More Background Info and Photos:
On the Oregon Symphony: orsymphony.org
On the Oregon Ballet Theater: obt.org
Tickets start at $35
TICKET OFFICE INFORMATION
Tickets for all concerts can be purchased online at orsymphony.org; or in person at the Oregon Symphony Ticket Office located at 909 SW Washington St., Portland, OR 97205.
Ticket Office Hours
July–August: (Mon–Fri, 10 am–6 pm); by phone at 503-228-1353 (Mon–Fri, 10 am–9 pm).
September–June (Mon–Sat, 10 am–6 pm); by phone at 503-228-1353 (Mon–Fri, 10 am–9 pm, Sat 10 am–6 pm); and at the Arlene Schnitzer Concert Hall starting two hours before every performance.
Season subscriptions, including the popular Choose Your Own packages and Gift Cards, are available through the Symphony Ticket Office at 503-228-1353.
ABOUT OREGON SYMPHONY
The multi-Grammy-nominated Oregon Symphony ranks as one of America’s major orchestras. Led by Music Director Carlos Kalmar, it serves over 300,000 people annually through more than 110 performances and award-winning education and community engagement programs. Through All Classical Portland and American Public Media’s SymphonyCast and Performance Today the Symphony reaches over 26 million listeners. Now in its 124th year, the Oregon Symphony is the oldest orchestra west of the Mississippi.

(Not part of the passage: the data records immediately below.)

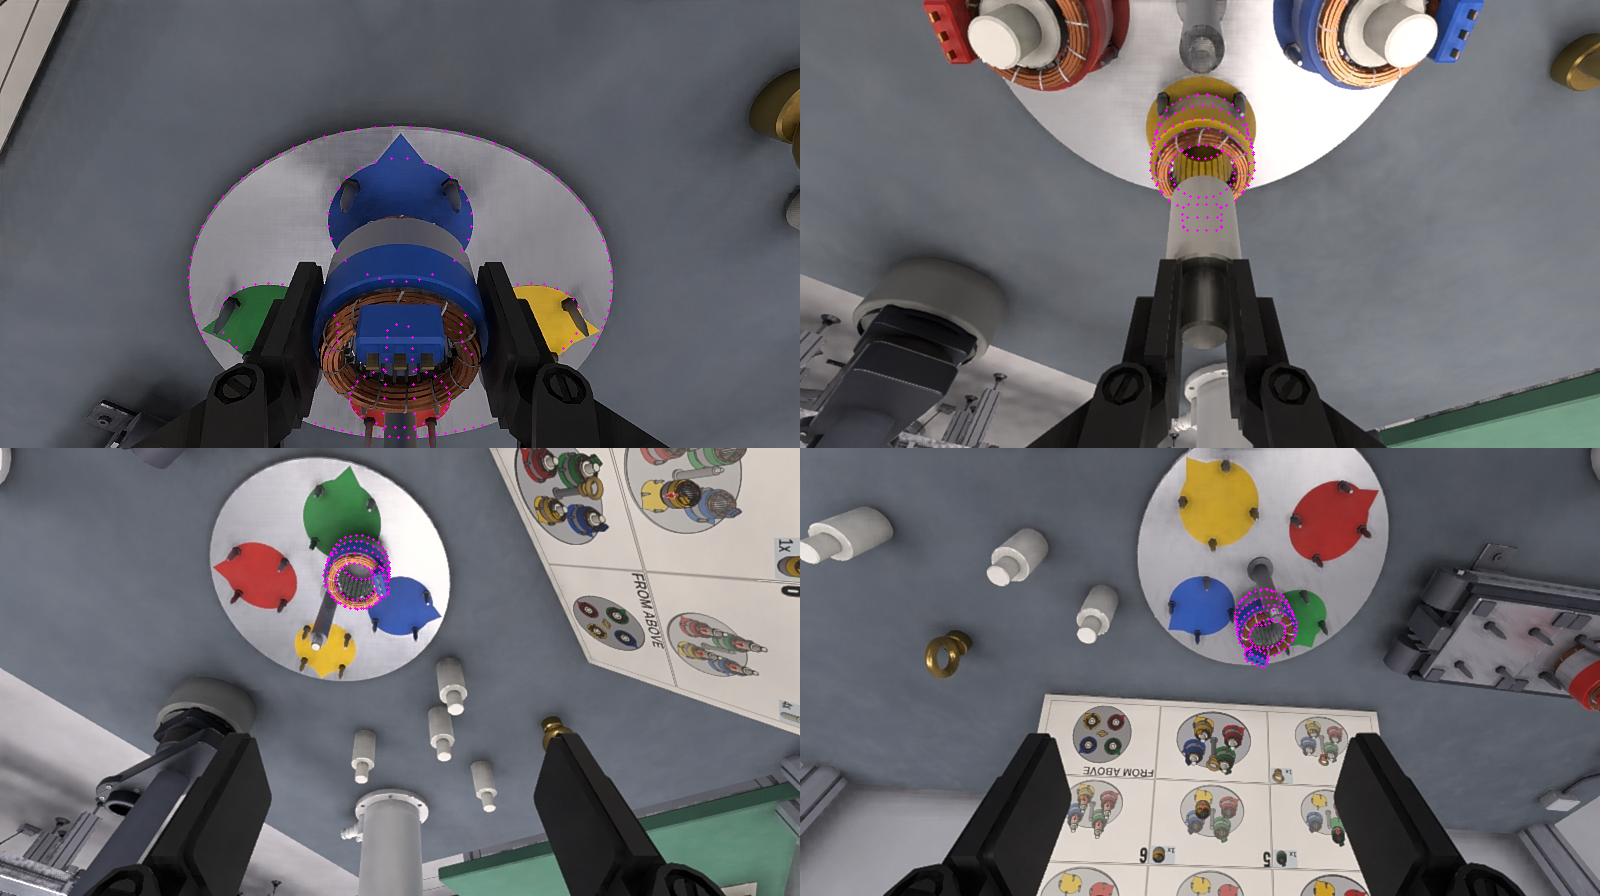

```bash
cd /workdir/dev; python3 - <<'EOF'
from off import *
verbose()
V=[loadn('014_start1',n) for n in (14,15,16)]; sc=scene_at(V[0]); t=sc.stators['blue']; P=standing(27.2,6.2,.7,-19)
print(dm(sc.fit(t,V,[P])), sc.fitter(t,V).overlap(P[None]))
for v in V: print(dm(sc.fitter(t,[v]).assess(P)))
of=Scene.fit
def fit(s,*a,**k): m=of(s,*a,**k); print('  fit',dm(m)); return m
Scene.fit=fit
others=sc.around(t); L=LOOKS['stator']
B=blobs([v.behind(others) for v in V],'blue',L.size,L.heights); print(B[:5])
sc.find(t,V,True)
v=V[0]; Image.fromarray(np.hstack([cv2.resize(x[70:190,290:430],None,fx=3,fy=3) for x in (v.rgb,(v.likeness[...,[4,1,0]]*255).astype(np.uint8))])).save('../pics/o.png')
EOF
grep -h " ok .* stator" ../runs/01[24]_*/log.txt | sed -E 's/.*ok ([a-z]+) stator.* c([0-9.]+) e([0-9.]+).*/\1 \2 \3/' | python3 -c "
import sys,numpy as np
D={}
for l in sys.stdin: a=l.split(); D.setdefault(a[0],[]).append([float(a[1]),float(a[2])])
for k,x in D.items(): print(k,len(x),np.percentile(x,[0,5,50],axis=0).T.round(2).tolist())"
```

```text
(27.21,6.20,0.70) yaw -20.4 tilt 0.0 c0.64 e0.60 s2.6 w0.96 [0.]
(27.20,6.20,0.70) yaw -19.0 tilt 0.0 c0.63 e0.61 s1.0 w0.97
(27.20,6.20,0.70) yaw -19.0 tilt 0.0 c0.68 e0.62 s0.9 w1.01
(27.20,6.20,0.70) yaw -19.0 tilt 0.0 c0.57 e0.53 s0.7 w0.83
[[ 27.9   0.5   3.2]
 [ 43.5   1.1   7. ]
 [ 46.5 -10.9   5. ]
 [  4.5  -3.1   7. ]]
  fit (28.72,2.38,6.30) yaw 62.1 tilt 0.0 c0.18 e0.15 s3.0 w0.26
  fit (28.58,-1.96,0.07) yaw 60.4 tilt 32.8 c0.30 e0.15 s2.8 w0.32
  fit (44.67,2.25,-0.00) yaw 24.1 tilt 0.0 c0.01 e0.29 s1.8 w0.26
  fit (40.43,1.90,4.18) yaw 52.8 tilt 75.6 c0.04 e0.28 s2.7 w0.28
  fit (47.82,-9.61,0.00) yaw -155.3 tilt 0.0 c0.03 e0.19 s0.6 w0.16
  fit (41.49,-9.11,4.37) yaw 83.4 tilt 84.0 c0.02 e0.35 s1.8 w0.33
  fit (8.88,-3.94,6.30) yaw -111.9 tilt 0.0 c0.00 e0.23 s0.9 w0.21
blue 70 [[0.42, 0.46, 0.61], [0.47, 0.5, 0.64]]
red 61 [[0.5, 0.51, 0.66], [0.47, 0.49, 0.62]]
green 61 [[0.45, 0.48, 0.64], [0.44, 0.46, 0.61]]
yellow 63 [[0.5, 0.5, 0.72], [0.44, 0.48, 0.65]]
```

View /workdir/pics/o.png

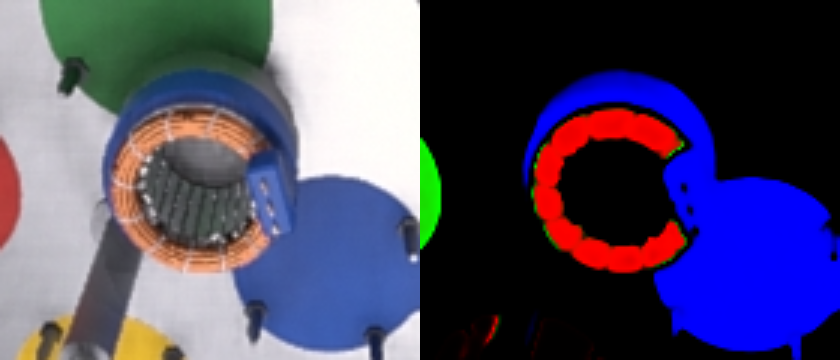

Known for innovative programming, the Symphony gained national recognition for its ground-breaking Sounds of Home Series which revolutionized the role of the arts in addressing three of the most critical social issues of the day: immigration, the environment, and homelessness. This series made a powerful impact in the community through innovative art, cross-sector partnerships with 37 organizations, and civic leadership and culminated with the recording of, emergency shelter intake form, an Oregon Symphony commission by composer Gabriel Kahane that will be released in March 2020.
At a time when many orchestras are reducing their classical programming, the Oregon Symphony is continuing to invest in the art form. In the 2018/19 Season the Symphony premiered more than 20 compositions, including works by eight living composers such as John Adams, Unsuk Chin, and John Corigliano. Effective with the 2019/20 Season, the Symphony is expanding its Classical Series to 18 weeks. The schedule includes the return of the Symphony’s popular SoundSights concerts, which were first presented in 2016/17. These visually stunning programs incorporate a rich tapestry of artistic elements, which particularly appeal to new audiences. Photos for media use are available at orsymphony.org/newsroom.